Sajjan Jindal’s JSW Steel, along with three consortium partners, including the owner of the Luxottica Group, has submitted a final bid for Italy’s loss-making 10-million-tonne steel plant, Ilva.
The JSW consortium will be pitted against the one led by ArcelorMittal and Italian steel-processing major Marcegaglia.
The bid value is not known but is likely to be around $1 billion. The deadline, as of now, for submitting bids is March 4, which is when the Italian government is expected to take a decision.
According to the contours of the arrangement between the consortium partners, it is understood that JSW would hold around a 35 per cent stake in the combined entity.
The balance will be held by financial investor CDP, businessman Leonardo Del Vecchio and Italian steelmaker Arvedi.
The net worth of Del Vecchio, founder and chairman of the Luxottica Group, owner of brands such as Ray-Ban and Oakley, is pegged at $17.9 billion.
The operational management of the plant would, however, be with JSW, said sources close to the development. An email sent to JSW went unanswered.
Ilva, which was rated one of the most polluting steel plants of Europe, was nationalised in 2015, temporarily, in the hope of finding a new owner.
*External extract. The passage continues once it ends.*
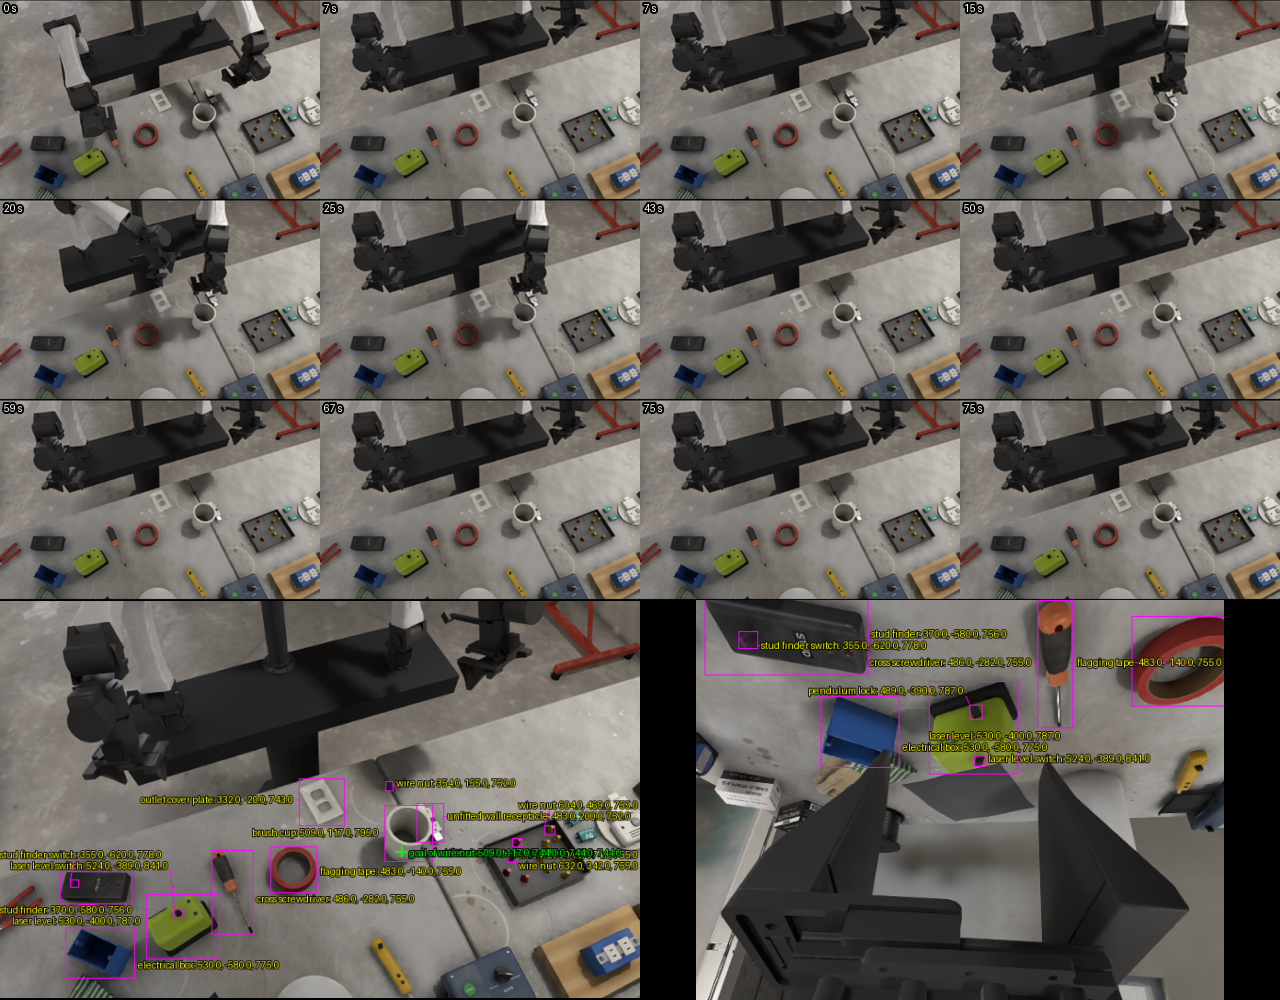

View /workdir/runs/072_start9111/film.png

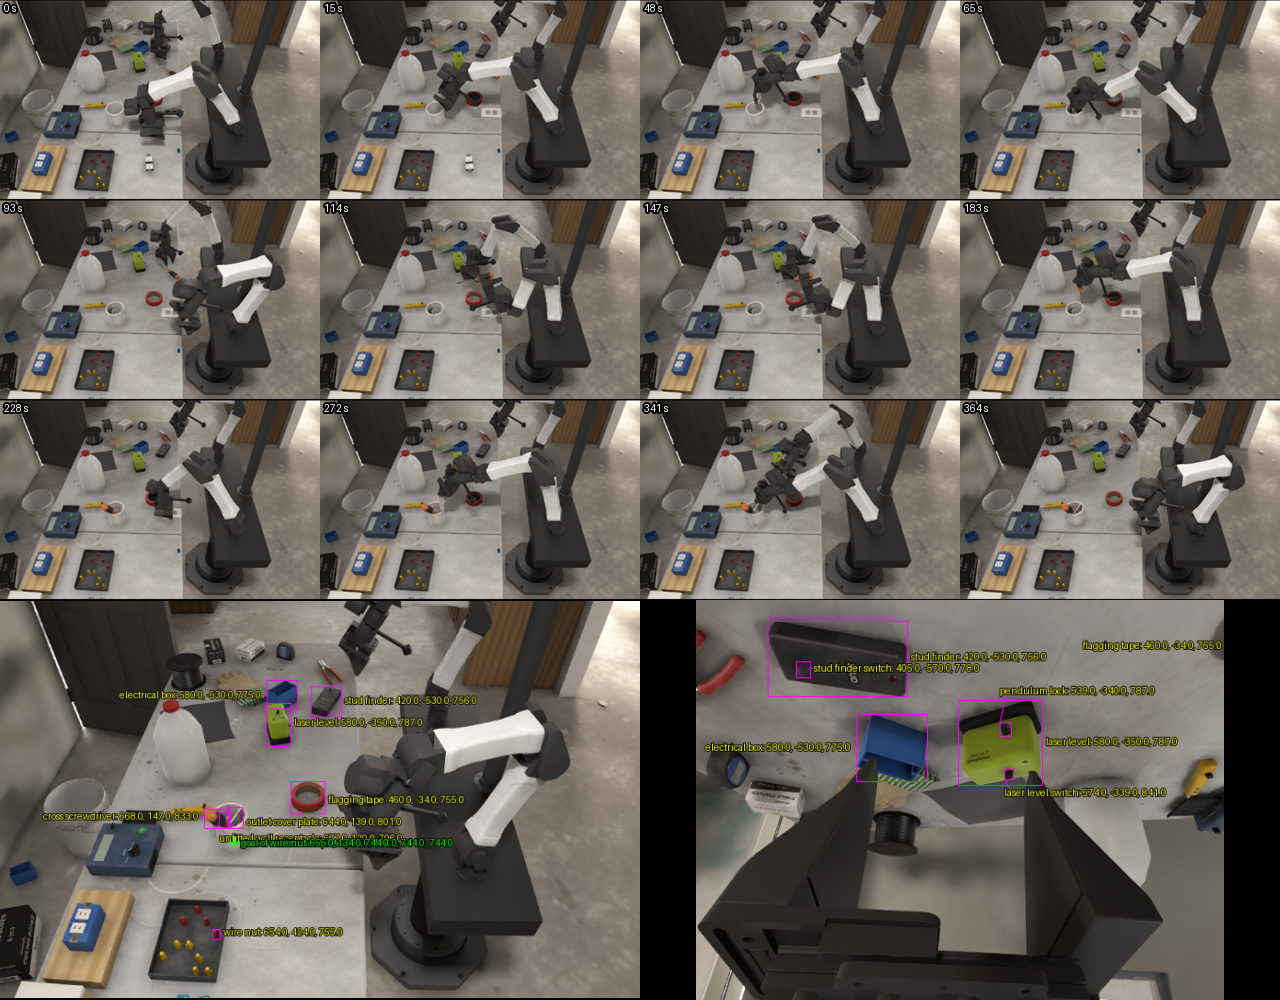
The plant, in Taranto in southern Italy, employs more than 14,000 people, and had been under special administration since 2013, when its owners were accused of failing to prevent toxic emissions.
According to reports, some of the environmental hazards caused by Ilva, allegedly, included the deaths of 386 local residents between 1998 and 2010 owing to exposure to toxic emissions.
Industry observers said the new owners of Ilva would, therefore, not only have to invest in turning around the plant but will also have to implement the environmental standards and regulations prevalent in the European Union.
When the ArcelorMittal-Marcegaglia combine offered to buy the plant in June, it had said that it would install the best available technology to bring Ilva in line with European environmental standards and legislation.
After all, with all its problems, Ilva is a vital asset in the Italian steel chain. It is said that at full capacity the plant could produce as much as Bulgaria, Greece, Hungary, Croatia, Slovenia, Romania and Luxembourg would do together. There could be other contenders for the plant but the lead buyers for Ilva are the ArcelorMittal and JSW-CDP consortia. Within the JSW-CDP consortium, what may have worked in JSW’s favour to get the operational management of the plant, in case the bid swings the consortium’s way, is the experience of turning around Ispat. JSW Steel acquired Ispat Industries in 2010.
By 2012, when JSW Ispat was merged with JSW Steel, JSW Ispat had been brought out of corporate debt restructuring through an enhanced ability to pay interest and was Ebitda (earnings before interest, tax, depreciation and amortisation)-positive. However, even if Ilva doesn’t work out, JSW has other targets. It is the sole bidder for a controlling stake in Monnet Ispat Energy, through the strategic debt restructuring route. Also, it has approached lenders to take over the debt of Delhi-based Bhushan Steel.